Ketua Dewan Nasional Palestina, Rouhi Fattouh, menyerukan kepada komunitas internasional untuk segera mengambil langkah konkret mengirimkan pasukan internasional guna melindungi rakyat Palestina di Jalur Gaza.
Ia mengecam berlanjutnya pembantaian yang dilakukan Israel, termasuk serangan di lingkungan Zaitun, Kota Gaza, pada Jumat malam, yang terjadi meski telah diberlakukan gencatan senjata.
Dalam pernyataannya yang dirilis Sabtu, Fattouh menegaskan bahwa pembunuhan itu bukan peristiwa terpisah.
Melainkan bagian dari pola kekerasan yang sistematis—berlandaskan kebijakan pembunuhan dan penghancuran—di tengah kelengahan masyarakat internasional dalam menuntut pertanggungjawaban pelaku kejahatan dan menghentikan agresi.
Serangan di Zaitun itu menewaskan 11 anggota keluarga Abu Shaaban, setelah kendaraan mereka menjadi sasaran tembakan pasukan Israel di kawasan timur Kota Gaza.
Menurut Fattouh, dalih militer Israel bahwa kendaraan tersebut mendekati “garis kuning”—wilayah tempat pasukan Israel bertahan setelah penarikan sebagian pasukan sesuai kesepakatan gencatan senjata—tidak dapat diterima.
Ia menyebutnya sebagai “pelanggaran berat terhadap hukum humaniter internasional dan bukti baru atas sikap sewenang-wenang Israel terhadap nilai-nilai kemanusiaan.”
Fattouh juga mendesak masyarakat internasional dan pemerintah Amerika Serikat (AS) untuk menjamin penghentian agresi secara menyeluruh serta memastikan pemenuhan kebutuhan dasar rakyat Palestina, mulai dari pangan dan tempat tinggal hingga layanan kesehatan.
Ia menegaskan pentingnya memenangkan keadilan dan hak-hak rakyat Palestina.
Perjanjian gencatan senjata di Gaza mulai berlaku pada 10 Oktober lalu, namun serangan udara Israel masih terus terjadi secara sporadis di sejumlah wilayah.

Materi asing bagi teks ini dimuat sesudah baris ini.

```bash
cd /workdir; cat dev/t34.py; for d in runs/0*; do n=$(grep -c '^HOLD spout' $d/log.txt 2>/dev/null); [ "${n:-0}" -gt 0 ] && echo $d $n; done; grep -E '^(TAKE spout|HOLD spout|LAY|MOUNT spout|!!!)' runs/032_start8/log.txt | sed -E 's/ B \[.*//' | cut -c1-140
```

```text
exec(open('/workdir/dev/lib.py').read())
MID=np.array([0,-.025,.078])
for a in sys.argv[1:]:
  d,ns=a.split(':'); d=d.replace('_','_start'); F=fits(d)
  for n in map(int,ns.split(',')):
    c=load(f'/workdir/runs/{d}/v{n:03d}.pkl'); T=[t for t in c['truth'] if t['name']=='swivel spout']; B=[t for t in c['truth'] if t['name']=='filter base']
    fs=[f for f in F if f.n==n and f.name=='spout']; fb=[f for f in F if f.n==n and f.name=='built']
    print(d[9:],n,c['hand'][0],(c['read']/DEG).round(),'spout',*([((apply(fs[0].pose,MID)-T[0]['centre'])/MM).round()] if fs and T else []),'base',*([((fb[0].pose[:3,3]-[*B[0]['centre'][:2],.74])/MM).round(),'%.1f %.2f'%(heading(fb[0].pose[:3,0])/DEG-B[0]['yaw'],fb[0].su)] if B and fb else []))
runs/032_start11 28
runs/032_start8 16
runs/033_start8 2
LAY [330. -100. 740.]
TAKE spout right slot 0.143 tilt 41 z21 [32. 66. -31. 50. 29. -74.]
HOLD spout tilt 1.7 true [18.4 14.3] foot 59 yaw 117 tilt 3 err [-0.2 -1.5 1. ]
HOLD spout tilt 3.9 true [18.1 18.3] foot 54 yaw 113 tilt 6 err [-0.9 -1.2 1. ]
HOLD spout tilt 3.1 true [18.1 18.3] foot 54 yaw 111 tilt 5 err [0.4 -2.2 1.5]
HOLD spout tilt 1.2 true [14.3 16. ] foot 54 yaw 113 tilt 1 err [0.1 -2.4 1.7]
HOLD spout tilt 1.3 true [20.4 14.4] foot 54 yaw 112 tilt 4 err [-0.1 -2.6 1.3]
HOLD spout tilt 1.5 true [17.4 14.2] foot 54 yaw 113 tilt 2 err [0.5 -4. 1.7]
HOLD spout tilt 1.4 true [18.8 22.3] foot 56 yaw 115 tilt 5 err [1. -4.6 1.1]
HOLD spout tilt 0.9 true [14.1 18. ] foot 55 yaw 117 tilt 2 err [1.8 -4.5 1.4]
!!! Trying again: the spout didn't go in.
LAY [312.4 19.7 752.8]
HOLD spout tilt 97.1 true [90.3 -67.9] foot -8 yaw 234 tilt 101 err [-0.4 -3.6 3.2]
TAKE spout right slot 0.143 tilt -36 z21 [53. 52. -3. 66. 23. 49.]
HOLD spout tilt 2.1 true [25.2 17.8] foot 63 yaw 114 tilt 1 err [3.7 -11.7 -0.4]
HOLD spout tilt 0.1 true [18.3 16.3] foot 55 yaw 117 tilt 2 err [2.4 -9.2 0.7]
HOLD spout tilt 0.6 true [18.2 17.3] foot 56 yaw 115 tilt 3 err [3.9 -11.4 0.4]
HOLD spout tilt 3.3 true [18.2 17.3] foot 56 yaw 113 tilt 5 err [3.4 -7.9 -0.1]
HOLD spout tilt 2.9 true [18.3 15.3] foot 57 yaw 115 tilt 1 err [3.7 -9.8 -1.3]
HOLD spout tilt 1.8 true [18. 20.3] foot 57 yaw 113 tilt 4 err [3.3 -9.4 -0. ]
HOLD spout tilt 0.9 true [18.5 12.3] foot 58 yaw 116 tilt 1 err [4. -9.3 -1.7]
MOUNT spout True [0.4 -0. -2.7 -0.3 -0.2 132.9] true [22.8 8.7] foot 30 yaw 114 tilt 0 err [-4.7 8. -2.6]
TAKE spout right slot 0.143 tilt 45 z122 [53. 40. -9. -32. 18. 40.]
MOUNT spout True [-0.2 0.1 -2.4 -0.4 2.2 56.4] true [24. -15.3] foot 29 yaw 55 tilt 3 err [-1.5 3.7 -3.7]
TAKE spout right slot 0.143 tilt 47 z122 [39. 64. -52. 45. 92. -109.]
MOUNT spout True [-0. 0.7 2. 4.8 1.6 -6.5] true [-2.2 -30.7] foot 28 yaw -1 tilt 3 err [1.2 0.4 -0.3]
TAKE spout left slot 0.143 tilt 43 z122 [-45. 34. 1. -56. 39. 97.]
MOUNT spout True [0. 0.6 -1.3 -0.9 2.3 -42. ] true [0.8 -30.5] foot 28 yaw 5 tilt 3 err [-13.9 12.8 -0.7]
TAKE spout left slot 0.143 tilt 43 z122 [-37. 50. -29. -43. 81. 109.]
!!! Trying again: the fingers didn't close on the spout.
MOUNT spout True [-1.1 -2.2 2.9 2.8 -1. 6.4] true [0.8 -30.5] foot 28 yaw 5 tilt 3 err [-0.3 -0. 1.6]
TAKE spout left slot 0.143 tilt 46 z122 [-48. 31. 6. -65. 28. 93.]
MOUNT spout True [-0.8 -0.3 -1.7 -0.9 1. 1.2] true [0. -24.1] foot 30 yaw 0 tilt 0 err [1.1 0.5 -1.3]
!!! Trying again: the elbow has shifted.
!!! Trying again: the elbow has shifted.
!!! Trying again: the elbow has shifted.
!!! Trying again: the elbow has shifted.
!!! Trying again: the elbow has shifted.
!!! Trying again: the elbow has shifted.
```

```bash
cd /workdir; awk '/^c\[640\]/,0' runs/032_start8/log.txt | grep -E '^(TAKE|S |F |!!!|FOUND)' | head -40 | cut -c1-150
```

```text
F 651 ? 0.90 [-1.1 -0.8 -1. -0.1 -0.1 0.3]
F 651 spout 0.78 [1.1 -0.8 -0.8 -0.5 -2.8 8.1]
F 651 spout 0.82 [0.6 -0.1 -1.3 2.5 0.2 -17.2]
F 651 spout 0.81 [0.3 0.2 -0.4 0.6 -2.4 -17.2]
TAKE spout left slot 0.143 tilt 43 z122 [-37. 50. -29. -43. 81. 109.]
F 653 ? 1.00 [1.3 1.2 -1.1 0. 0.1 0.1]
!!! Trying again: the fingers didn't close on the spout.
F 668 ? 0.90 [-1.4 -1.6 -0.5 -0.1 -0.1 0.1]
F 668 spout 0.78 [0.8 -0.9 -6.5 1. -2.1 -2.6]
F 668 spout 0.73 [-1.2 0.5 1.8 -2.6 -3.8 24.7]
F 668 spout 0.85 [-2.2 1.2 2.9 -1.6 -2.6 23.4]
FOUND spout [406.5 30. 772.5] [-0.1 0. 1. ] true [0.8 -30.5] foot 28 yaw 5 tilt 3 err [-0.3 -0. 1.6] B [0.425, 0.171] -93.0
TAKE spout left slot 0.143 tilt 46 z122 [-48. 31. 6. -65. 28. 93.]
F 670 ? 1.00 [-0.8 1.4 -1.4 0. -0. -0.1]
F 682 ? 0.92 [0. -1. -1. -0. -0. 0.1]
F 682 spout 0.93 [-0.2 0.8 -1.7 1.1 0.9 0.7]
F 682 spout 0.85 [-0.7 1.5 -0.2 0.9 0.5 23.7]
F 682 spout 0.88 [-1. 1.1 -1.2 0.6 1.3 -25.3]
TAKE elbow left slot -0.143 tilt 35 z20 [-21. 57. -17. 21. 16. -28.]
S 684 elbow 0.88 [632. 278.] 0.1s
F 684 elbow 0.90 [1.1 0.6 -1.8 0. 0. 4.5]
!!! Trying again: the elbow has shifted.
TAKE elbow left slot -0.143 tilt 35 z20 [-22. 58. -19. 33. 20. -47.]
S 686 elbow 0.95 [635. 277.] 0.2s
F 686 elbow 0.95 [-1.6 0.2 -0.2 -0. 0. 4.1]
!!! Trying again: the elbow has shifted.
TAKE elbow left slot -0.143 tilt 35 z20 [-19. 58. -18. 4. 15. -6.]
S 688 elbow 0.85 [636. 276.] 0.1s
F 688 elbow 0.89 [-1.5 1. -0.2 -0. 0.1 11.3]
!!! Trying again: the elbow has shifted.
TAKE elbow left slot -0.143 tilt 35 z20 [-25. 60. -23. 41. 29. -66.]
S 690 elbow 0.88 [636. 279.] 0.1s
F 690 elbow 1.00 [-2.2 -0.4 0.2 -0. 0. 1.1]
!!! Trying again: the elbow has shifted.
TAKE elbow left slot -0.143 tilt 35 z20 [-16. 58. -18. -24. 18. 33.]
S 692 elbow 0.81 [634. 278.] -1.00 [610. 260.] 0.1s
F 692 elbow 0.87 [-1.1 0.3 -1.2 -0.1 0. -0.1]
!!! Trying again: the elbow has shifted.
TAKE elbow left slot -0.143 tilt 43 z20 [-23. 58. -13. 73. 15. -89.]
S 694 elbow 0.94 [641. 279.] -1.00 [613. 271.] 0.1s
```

Hingga kini, Israel belum membuka seluruh jalur perbatasan sebagaimana diatur dalam kesepakatan, yang seharusnya memungkinkan masuknya bantuan kemanusiaan tanpa hambatan.
Dewan Nasional Palestina—yang berfungsi layaknya parlemen Organisasi Pembebasan Palestina (PLO)—memiliki mandat untuk menetapkan kebijakan dan program lembaga-lembaga di bawah organisasi tersebut.
Sejak dibentuk pada tahun 1964, dewan ini telah menggelar 32 sidang, meski belum pernah melalui proses pemilihan langsung.
Menurut anggaran dasar PLO, anggota dewan seharusnya dipilih untuk masa jabatan tiga tahun melalui pemungutan suara langsung oleh rakyat Palestina.
Namun, karena kondisi politik dan keamanan yang belum memungkinkan, pemilu belum pernah digelar, dan dewan tetap menjalankan tugasnya sampai tercipta situasi yang memungkinkan penyelenggaraan pemilihan umum.